Supportive care for canine patients with bacterial pneumonia, in addition to appropriate
antibiotic therapy, includes:
1. supplemental oxygen as determined by arterial blood gas analysis, pulse oxymetry and/or
clinical status
2. balanced adjunctive fluid therapy as determined by clinical status of patient
3. frequent (q2-4hr) walks as tolerated by the patient to stimulate cough
4. couppage to the affected lung segment(s) following each bout of exercise to stimulate
5. non-steroidal drug therapy (carprofen 1mg/kg PO BID prn) for well hydrated patients
with normal hepatic and renal function.
The use of non-steroidal anti-inflammatory medication to treat bacterial pneumonia in dogs is
not universally recognized or accepted. However, the author has adopted this approach
successfully for many years. The rationale for the use of this class of drugs is that a productive
cough is a key element in resolution of bacterial pneumonia. Canine patients with bacterial
pneumonia cough in a way that is classically described as “soft and moist”. This cough is not
vigorous or predictably productive because of the musculoskeletal discomfort associated with the
cough. Use of NSAID’s in these cases decreases the discomfort associated with coughing, allow
the cough to become more vigorous, and therefore make the cough reflex more productive.
Summary and Conclusions
Effective strategies to manage veterinary patients with respiratory tract infections are
complicated by the presence of (sometimes occult) primary non-infectious diseases that
predispose to infection, the diversity of organisms that can infect the respiratory system in dogs
and cats, the lack of bacteriologic studies that are allowed or available, and the costs involved in
optimal care.
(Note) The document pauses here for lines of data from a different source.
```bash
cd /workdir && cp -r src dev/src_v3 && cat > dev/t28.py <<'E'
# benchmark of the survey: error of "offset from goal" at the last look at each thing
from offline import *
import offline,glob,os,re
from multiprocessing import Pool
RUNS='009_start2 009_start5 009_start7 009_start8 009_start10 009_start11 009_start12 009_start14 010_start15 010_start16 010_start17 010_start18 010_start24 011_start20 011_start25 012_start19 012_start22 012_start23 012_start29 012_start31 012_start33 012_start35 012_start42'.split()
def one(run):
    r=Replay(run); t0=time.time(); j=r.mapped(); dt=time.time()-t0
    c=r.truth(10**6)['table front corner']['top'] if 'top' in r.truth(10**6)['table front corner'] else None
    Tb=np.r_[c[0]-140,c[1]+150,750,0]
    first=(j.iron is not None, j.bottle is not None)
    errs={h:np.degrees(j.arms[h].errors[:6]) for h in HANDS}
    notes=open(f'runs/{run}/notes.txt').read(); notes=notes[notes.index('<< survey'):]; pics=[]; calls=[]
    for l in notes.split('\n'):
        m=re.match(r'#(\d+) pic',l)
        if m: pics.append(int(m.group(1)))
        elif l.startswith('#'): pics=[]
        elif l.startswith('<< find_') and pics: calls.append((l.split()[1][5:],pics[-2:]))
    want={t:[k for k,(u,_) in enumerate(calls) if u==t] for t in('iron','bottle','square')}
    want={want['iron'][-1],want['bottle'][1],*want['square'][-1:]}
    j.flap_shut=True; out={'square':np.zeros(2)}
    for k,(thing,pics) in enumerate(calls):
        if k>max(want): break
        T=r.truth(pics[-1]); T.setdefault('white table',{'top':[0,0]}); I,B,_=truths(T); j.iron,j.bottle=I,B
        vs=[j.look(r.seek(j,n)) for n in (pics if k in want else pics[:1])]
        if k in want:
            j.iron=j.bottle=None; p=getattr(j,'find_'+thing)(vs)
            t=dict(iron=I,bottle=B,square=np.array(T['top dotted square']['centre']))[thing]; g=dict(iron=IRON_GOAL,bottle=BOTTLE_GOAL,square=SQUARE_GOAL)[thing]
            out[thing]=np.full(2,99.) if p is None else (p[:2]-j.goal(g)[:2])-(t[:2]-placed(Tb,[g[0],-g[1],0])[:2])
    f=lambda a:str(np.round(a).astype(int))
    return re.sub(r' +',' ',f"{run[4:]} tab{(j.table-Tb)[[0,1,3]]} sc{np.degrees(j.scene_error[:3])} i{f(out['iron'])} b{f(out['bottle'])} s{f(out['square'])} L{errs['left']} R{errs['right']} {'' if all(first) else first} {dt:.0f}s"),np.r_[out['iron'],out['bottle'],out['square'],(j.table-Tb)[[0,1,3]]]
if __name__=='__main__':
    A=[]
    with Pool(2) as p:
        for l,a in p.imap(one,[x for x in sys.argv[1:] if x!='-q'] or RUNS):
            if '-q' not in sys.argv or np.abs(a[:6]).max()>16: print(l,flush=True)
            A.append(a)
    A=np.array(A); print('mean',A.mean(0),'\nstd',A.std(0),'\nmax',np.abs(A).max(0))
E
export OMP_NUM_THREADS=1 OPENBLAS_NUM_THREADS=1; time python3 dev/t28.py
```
Rational therapy must be based on the clinical presentation of the patient, the
available diagnostic data, the known organisms and their sensitivity profiles, the known
properties of the anti-infective drugs, and the safety of the patient. This is a daunting task when
read aloud. Yet, in spite of these challenges, most patients with infections of the respiratory tract
can be successfully treated and can live a long and comfortable life.